Anmuth was also pleased that EBITDA was better than guidance and Peloton’s stated commitments to improve margins and cost structure. He said moving to charge delivery fees should bolster gross margins, and shifting toward 3PLs should “significantly reduce” delivery costs as he estimates 1P delivery is likely two times the cost of 3P. Anmuth also cited other potential benefits to margins, including normalized marketing spend during Peloton’s fiscal second half, favorable freight contracts, as well as moves to reduce headcount and slow or close showrooms.
At Credit Suisse, Kaumil Gajrawala kept its “Neutral” rating and lowered its price target to $30 from $50. The analyst had downgraded the stock to “Neutral” on December 10.
In his note Friday, Gajrawala said the second-quarter preliminary results “were not as bad as feared,” and further indications of an increased focus on profitability were expected given the slowdown.
He wrote, “This is just the latest in the compounding negative effect on the brand: in our view, strategy has been shifting since as early as the Tread+ recall in August. Since then, the company has experienced price reductions, price increases, product delays (Guide, Tread+), and controversial third-party PR. Altogether, the reactive responses to various pressures create a “show-me” story for medium-term valuation.”
UBS reiterated its “Sell” rating at a $30 price target. UBS has had a “Sell” rating on Peloton since January 2021.

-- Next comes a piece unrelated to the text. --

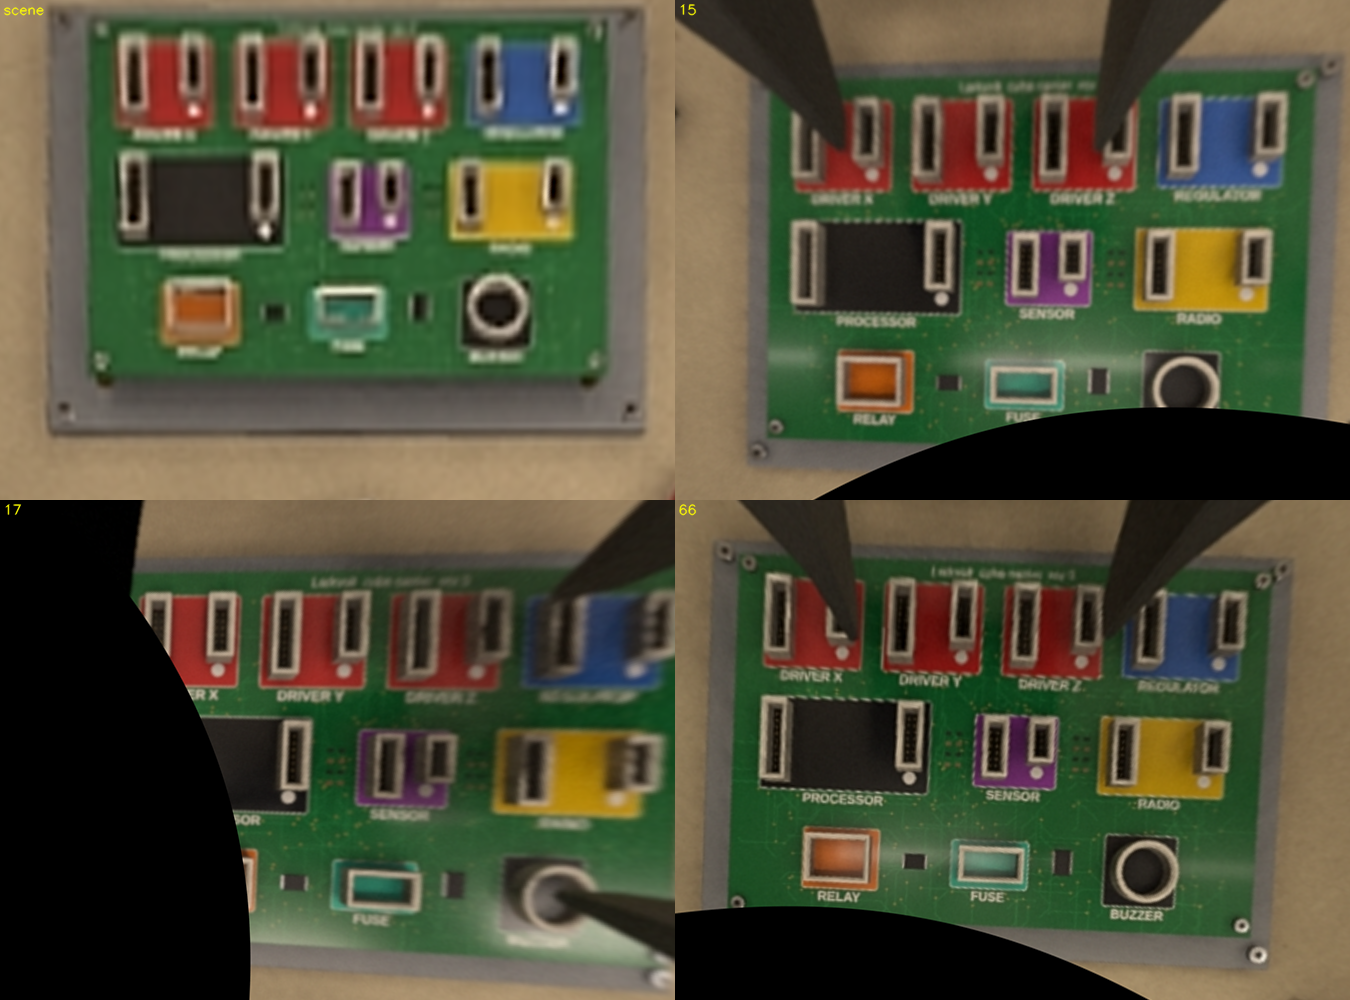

UBS analyst Arpiné Kocharyan in a note Friday noted said Peloton’s preliminary results did not include an update to FY guidance and he reiterated his previous contention that visibility into fiscal second half net additions to connected fitness subscribers is critical to the stock valuation. The analyst expressed concerns that moves to optimize cost structure and scale back marketing might overly weigh on subscriber growth.
Wrote Kocharyan in the note, “We believe FY subs growth could come in below now lower expectations. Additionally, we do not believe profitability for the back half is attainable, so while connected fitness subscriber growth remains the key factor driving EV to sales valuation framework for PTON, we believe investor focus on operating cash could bring the Peloton debate back to the question of profitability.”
Baird reiterated its “Outperform” rating at a $70 price target. The firm plans to reassess its profit projections and $70 target assumptions following the second-quarter report.
Analyst Jonathan Komp favorably called out the better-than-modeled FQ2 results and management signaling new daily records for workouts. He wrote in a note, “With efforts underway to improve gross margin and to pursue a more variable cost structure, we think the company is taking the right initial steps to address a bloated cost base. While time will be needed to restore investor confidence, current levels appear to undervalue PTON’s high-growth, high-margin, high retention subscriber base, with additional detail on restructuring the next potential catalyst.”